Schrein geht auf Nikolaus von Verdun zurück
Schmerzlichster Verlust war der zentrale Steins an der Trapezplatte, die das Häupterbrett mit den gekrönten Schädelreliquien verschließt. Das Schmuckrelief zeigt Porträts des ägyptischen Königs Ptolemaios II. (283-246 vor Christus), seiner Schwester und Gattin Arsinoe II. sowie einer dritten Person. Aufgrund dessen wurde der Kameo im Mittelalter als Abbild der Heiligen Drei Könige interpretiert. Das Relief konnte schließlich 1952 durch den Direktor des Rheinischen Landesmuseums, Eduard Neuffer, als der Ptolemäer-Kameo in Wien identifiziert werden. Offenbar war das Raubgut über die Sammlung des Herzogs von Mantua in die kaiserlichen Sammlungen gelangt. Heute ist der aus einem zehnschichtigen indischen Sardonyx geschnittene Kameo ein Hauptexponat in der Antikensammlung des Museums.
Dass der Schrein im Kölner Dom tatsächlich auf Nikolaus von Verdun zurückgeht, ist eines der Forschungsergebnisse , die die Kunsthistorikerin Dorothee Kemper in rund elfjähriger Arbeit erzielt hat und die zum Teil in der Schau vorgestellt werden.

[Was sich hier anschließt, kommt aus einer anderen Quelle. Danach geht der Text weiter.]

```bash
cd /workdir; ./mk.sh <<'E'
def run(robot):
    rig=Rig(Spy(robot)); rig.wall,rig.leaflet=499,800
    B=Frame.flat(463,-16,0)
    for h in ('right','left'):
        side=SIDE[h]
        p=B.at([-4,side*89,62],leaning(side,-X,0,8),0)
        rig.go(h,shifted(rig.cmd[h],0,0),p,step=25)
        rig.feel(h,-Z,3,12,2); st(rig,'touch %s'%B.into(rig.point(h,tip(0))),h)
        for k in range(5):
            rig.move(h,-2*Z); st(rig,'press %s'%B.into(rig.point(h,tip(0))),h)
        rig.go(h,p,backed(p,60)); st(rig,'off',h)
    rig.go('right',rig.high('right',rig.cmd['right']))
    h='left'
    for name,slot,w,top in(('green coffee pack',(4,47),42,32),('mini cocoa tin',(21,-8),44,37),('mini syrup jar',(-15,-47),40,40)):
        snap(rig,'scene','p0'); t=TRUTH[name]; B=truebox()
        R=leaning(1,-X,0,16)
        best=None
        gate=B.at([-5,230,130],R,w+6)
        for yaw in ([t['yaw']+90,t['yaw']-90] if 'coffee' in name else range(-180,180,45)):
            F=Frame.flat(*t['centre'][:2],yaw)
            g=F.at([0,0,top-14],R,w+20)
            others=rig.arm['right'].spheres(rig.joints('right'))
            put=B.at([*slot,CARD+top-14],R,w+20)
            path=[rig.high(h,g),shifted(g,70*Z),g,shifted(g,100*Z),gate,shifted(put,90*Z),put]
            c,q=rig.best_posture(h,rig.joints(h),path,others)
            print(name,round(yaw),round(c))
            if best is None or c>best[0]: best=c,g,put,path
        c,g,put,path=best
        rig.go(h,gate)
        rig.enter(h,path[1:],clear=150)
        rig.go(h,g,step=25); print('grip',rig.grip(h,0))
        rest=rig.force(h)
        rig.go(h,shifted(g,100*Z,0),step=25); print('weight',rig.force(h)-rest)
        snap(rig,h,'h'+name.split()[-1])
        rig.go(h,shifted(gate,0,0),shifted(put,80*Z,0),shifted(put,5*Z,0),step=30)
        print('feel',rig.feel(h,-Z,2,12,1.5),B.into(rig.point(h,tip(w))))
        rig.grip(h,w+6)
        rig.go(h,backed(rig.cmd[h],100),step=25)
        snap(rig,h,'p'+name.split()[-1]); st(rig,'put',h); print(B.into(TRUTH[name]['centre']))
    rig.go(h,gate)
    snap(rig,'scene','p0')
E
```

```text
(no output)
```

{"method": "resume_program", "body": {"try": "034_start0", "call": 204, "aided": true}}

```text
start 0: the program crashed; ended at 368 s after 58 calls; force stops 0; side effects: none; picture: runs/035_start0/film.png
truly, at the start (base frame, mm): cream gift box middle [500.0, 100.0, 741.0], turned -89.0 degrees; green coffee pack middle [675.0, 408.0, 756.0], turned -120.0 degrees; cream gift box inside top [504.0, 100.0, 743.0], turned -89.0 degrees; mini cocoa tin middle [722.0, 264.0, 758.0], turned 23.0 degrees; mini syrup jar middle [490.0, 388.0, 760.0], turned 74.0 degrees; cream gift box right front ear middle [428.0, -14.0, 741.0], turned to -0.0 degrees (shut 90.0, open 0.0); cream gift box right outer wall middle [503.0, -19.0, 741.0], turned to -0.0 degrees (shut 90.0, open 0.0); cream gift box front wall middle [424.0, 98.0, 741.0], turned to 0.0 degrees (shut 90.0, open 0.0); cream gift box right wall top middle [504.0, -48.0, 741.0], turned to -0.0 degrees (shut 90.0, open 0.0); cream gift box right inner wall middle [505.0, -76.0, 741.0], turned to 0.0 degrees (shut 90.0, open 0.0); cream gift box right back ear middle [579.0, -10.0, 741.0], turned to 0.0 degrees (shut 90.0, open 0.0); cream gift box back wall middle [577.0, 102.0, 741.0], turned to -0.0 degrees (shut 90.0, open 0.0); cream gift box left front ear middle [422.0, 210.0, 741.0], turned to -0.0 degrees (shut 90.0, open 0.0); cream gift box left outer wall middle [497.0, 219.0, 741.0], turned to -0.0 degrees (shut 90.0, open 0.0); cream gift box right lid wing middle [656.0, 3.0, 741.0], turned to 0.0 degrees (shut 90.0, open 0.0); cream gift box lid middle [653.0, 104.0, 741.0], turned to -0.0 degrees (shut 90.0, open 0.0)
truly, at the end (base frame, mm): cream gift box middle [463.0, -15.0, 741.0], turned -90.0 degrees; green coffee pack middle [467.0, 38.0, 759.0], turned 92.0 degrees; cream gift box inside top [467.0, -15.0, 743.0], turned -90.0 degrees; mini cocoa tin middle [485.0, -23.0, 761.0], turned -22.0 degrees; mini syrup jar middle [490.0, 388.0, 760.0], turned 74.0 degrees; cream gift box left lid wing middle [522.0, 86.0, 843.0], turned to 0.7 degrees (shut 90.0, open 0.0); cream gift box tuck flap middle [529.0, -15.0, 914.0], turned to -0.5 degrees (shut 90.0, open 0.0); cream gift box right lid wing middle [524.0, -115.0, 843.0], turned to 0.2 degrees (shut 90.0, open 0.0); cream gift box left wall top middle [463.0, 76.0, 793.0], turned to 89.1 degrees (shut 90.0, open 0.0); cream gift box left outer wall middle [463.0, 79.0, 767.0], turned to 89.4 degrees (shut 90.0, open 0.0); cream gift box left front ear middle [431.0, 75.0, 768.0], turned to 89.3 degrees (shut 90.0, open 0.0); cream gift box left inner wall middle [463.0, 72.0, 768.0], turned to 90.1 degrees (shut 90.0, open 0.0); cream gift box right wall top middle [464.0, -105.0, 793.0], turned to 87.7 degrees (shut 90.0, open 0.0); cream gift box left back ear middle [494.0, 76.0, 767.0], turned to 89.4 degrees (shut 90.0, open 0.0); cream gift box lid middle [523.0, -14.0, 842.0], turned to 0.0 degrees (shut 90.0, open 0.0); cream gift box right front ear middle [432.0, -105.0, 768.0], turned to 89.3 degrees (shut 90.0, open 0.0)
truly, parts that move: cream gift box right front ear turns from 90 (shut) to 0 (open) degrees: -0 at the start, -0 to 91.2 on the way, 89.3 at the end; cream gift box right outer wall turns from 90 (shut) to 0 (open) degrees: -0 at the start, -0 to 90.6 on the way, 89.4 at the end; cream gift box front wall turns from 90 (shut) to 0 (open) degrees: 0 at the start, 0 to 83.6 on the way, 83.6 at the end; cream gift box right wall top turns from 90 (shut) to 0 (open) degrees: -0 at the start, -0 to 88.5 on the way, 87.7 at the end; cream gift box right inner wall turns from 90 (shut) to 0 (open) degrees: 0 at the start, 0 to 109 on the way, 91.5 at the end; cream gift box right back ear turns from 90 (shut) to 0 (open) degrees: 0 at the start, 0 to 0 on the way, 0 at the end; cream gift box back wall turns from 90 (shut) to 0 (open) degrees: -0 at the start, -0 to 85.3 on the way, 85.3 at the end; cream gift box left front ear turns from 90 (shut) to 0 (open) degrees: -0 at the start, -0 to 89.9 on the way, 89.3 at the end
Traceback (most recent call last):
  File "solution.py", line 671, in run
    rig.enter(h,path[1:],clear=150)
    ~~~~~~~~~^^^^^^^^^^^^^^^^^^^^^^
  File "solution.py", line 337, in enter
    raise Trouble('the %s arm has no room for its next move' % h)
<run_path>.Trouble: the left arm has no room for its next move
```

In ihrem dreibändigen Werk "Die Goldschmiedearbeiten am Dreikönigenschrein: Bestand und Geschichte seiner Restaurierungen im 19. und 20. Jahrhundert" seien zudem erstmals sämtliche Bestandteile des 1,53 Meter hohen, 1,10 Meter breiten und 2,20 Meter langen Schreins dokumentiert, analysiert und datiert worden.
Zwischenzeitlich große Schäden
Auch Kempers Werk verzeichnet Diebstähle, Unfälle und Veränderungen, die der Schrein über die Jahrhunderte erlebt hat. Der wohl frechste Raub datiert auf 1820, als sich ein Dieb im Dom einschließen ließ und fast alle Beschläge an der Stirnseite des goldenen Gefäßes entfernte. "Er wurde erwischt und schlimm bestraft", so Kemper.
Überhaupt seien fast alle gestohlenen Objekte wieder aufgetaucht. Gelegentlich wurde dem Reliquienschrein auch heftig zuleibe gerückt: Als er 1794 vor französischen Revolutionstruppen in Sicherheit gebracht wurde, entstanden so große Schäden, dass er um 40 Zentimeter gekürzt wurde. Diese Maßnahme machten Restauratoren zwischen 1961 und 1972 rückgängig.
Ähnlich wie seine " Bewohner " einst zur Krippe von Bethlehem, so zog der Reliquienschrein über die Jahrhunderte quer durch den Dom. Auch darüber wird in der großen Ausstellung viel zu erfahren sein.